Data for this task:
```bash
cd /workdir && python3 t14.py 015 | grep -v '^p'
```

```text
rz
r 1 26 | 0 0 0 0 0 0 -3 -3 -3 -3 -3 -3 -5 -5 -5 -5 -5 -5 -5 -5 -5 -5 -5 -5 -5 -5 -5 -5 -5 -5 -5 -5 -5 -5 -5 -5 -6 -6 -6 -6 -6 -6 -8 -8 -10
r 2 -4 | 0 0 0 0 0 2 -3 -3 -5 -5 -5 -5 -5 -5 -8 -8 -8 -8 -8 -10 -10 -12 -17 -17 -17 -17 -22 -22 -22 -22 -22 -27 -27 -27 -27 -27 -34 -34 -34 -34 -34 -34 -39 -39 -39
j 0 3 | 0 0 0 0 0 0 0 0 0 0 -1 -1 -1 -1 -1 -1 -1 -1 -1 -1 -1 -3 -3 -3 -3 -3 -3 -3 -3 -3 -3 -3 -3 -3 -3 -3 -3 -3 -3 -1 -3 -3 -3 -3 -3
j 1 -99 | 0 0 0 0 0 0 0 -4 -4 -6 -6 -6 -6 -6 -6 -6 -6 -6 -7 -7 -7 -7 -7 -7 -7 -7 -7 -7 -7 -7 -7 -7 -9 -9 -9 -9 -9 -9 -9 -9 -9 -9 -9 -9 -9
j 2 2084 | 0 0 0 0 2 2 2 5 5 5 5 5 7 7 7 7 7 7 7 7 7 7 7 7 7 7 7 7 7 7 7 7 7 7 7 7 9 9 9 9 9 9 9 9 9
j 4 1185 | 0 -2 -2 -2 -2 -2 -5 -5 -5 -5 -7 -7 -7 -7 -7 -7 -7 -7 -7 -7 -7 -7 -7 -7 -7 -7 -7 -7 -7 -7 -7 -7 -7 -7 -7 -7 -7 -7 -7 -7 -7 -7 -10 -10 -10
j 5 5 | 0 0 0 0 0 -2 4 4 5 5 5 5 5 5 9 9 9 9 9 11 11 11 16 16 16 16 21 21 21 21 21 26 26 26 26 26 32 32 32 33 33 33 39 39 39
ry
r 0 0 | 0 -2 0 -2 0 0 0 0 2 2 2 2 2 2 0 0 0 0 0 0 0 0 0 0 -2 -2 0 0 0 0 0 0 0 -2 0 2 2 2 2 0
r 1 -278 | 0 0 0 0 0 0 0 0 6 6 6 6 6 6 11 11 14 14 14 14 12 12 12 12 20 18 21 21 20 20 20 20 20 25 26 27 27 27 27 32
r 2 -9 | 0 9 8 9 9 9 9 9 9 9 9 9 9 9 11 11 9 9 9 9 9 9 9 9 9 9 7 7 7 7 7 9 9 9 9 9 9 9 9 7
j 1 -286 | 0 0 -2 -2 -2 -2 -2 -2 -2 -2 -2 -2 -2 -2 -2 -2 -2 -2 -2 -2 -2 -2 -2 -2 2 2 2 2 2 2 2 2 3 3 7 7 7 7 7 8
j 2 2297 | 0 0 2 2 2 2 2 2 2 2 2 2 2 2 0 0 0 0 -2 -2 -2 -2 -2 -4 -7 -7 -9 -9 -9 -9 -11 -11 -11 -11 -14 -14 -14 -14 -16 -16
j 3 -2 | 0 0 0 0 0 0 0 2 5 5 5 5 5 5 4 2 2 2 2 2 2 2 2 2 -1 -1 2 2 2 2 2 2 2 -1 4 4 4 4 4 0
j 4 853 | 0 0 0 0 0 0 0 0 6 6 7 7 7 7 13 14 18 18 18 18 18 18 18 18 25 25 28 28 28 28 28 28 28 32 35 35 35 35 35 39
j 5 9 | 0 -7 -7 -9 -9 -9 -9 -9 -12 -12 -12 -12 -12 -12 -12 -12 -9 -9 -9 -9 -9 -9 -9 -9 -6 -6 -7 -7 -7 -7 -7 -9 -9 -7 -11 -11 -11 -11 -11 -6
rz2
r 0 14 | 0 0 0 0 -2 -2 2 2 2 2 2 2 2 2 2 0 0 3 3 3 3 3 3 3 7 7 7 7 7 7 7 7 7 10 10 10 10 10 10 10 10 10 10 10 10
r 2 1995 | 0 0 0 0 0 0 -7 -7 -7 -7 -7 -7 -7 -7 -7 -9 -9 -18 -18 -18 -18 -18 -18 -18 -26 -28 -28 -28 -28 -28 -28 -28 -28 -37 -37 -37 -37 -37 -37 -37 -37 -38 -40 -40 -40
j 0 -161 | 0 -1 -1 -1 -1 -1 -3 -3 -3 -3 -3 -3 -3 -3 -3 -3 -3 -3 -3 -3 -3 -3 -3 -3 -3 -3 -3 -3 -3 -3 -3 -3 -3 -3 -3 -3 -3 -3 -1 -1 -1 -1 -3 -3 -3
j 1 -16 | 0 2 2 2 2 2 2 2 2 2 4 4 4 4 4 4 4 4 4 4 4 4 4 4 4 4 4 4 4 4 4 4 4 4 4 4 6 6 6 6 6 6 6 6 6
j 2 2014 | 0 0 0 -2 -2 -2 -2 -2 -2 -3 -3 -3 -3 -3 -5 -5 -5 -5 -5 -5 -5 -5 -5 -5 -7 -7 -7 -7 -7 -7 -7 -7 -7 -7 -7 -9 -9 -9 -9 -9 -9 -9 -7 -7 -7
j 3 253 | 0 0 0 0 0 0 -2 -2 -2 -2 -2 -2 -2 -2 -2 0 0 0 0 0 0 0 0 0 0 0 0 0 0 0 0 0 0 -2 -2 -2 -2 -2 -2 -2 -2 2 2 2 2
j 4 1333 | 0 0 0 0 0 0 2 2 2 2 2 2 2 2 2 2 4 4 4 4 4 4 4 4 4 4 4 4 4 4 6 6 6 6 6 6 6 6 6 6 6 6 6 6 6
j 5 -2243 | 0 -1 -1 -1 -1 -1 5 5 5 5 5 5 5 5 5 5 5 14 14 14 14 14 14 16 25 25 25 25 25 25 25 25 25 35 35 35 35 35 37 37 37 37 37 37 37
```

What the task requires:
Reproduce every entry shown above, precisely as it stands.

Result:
```bash
cd /workdir && python3 t14.py 015 | grep -v '^p'
```

```text
rz
r 1 26 | 0 0 0 0 0 0 -3 -3 -3 -3 -3 -3 -5 -5 -5 -5 -5 -5 -5 -5 -5 -5 -5 -5 -5 -5 -5 -5 -5 -5 -5 -5 -5 -5 -5 -5 -6 -6 -6 -6 -6 -6 -8 -8 -10
r 2 -4 | 0 0 0 0 0 2 -3 -3 -5 -5 -5 -5 -5 -5 -8 -8 -8 -8 -8 -10 -10 -12 -17 -17 -17 -17 -22 -22 -22 -22 -22 -27 -27 -27 -27 -27 -34 -34 -34 -34 -34 -34 -39 -39 -39
j 0 3 | 0 0 0 0 0 0 0 0 0 0 -1 -1 -1 -1 -1 -1 -1 -1 -1 -1 -1 -3 -3 -3 -3 -3 -3 -3 -3 -3 -3 -3 -3 -3 -3 -3 -3 -3 -3 -1 -3 -3 -3 -3 -3
j 1 -99 | 0 0 0 0 0 0 0 -4 -4 -6 -6 -6 -6 -6 -6 -6 -6 -6 -7 -7 -7 -7 -7 -7 -7 -7 -7 -7 -7 -7 -7 -7 -9 -9 -9 -9 -9 -9 -9 -9 -9 -9 -9 -9 -9
j 2 2084 | 0 0 0 0 2 2 2 5 5 5 5 5 7 7 7 7 7 7 7 7 7 7 7 7 7 7 7 7 7 7 7 7 7 7 7 7 9 9 9 9 9 9 9 9 9
j 4 1185 | 0 -2 -2 -2 -2 -2 -5 -5 -5 -5 -7 -7 -7 -7 -7 -7 -7 -7 -7 -7 -7 -7 -7 -7 -7 -7 -7 -7 -7 -7 -7 -7 -7 -7 -7 -7 -7 -7 -7 -7 -7 -7 -10 -10 -10
j 5 5 | 0 0 0 0 0 -2 4 4 5 5 5 5 5 5 9 9 9 9 9 11 11 11 16 16 16 16 21 21 21 21 21 26 26 26 26 26 32 32 32 33 33 33 39 39 39
ry
r 0 0 | 0 -2 0 -2 0 0 0 0 2 2 2 2 2 2 0 0 0 0 0 0 0 0 0 0 -2 -2 0 0 0 0 0 0 0 -2 0 2 2 2 2 0
r 1 -278 | 0 0 0 0 0 0 0 0 6 6 6 6 6 6 11 11 14 14 14 14 12 12 12 12 20 18 21 21 20 20 20 20 20 25 26 27 27 27 27 32
r 2 -9 | 0 9 8 9 9 9 9 9 9 9 9 9 9 9 11 11 9 9 9 9 9 9 9 9 9 9 7 7 7 7 7 9 9 9 9 9 9 9 9 7
j 1 -286 | 0 0 -2 -2 -2 -2 -2 -2 -2 -2 -2 -2 -2 -2 -2 -2 -2 -2 -2 -2 -2 -2 -2 -2 2 2 2 2 2 2 2 2 3 3 7 7 7 7 7 8
j 2 2297 | 0 0 2 2 2 2 2 2 2 2 2 2 2 2 0 0 0 0 -2 -2 -2 -2 -2 -4 -7 -7 -9 -9 -9 -9 -11 -11 -11 -11 -14 -14 -14 -14 -16 -16
j 3 -2 | 0 0 0 0 0 0 0 2 5 5 5 5 5 5 4 2 2 2 2 2 2 2 2 2 -1 -1 2 2 2 2 2 2 2 -1 4 4 4 4 4 0
j 4 853 | 0 0 0 0 0 0 0 0 6 6 7 7 7 7 13 14 18 18 18 18 18 18 18 18 25 25 28 28 28 28 28 28 28 32 35 35 35 35 35 39
j 5 9 | 0 -7 -7 -9 -9 -9 -9 -9 -12 -12 -12 -12 -12 -12 -12 -12 -9 -9 -9 -9 -9 -9 -9 -9 -6 -6 -7 -7 -7 -7 -7 -9 -9 -7 -11 -11 -11 -11 -11 -6
rz2
r 0 14 | 0 0 0 0 -2 -2 2 2 2 2 2 2 2 2 2 0 0 3 3 3 3 3 3 3 7 7 7 7 7 7 7 7 7 10 10 10 10 10 10 10 10 10 10 10 10
r 2 1995 | 0 0 0 0 0 0 -7 -7 -7 -7 -7 -7 -7 -7 -7 -9 -9 -18 -18 -18 -18 -18 -18 -18 -26 -28 -28 -28 -28 -28 -28 -28 -28 -37 -37 -37 -37 -37 -37 -37 -37 -38 -40 -40 -40
j 0 -161 | 0 -1 -1 -1 -1 -1 -3 -3 -3 -3 -3 -3 -3 -3 -3 -3 -3 -3 -3 -3 -3 -3 -3 -3 -3 -3 -3 -3 -3 -3 -3 -3 -3 -3 -3 -3 -3 -3 -1 -1 -1 -1 -3 -3 -3
j 1 -16 | 0 2 2 2 2 2 2 2 2 2 4 4 4 4 4 4 4 4 4 4 4 4 4 4 4 4 4 4 4 4 4 4 4 4 4 4 6 6 6 6 6 6 6 6 6
j 2 2014 | 0 0 0 -2 -2 -2 -2 -2 -2 -3 -3 -3 -3 -3 -5 -5 -5 -5 -5 -5 -5 -5 -5 -5 -7 -7 -7 -7 -7 -7 -7 -7 -7 -7 -7 -9 -9 -9 -9 -9 -9 -9 -7 -7 -7
j 3 253 | 0 0 0 0 0 0 -2 -2 -2 -2 -2 -2 -2 -2 -2 0 0 0 0 0 0 0 0 0 0 0 0 0 0 0 0 0 0 -2 -2 -2 -2 -2 -2 -2 -2 2 2 2 2
j 4 1333 | 0 0 0 0 0 0 2 2 2 2 2 2 2 2 2 2 4 4 4 4 4 4 4 4 4 4 4 4 4 4 6 6 6 6 6 6 6 6 6 6 6 6 6 6 6
j 5 -2243 | 0 -1 -1 -1 -1 -1 5 5 5 5 5 5 5 5 5 5 5 14 14 14 14 14 14 16 25 25 25 25 25 25 25 25 25 35 35 35 35 35 37 37 37 37 37 37 37
```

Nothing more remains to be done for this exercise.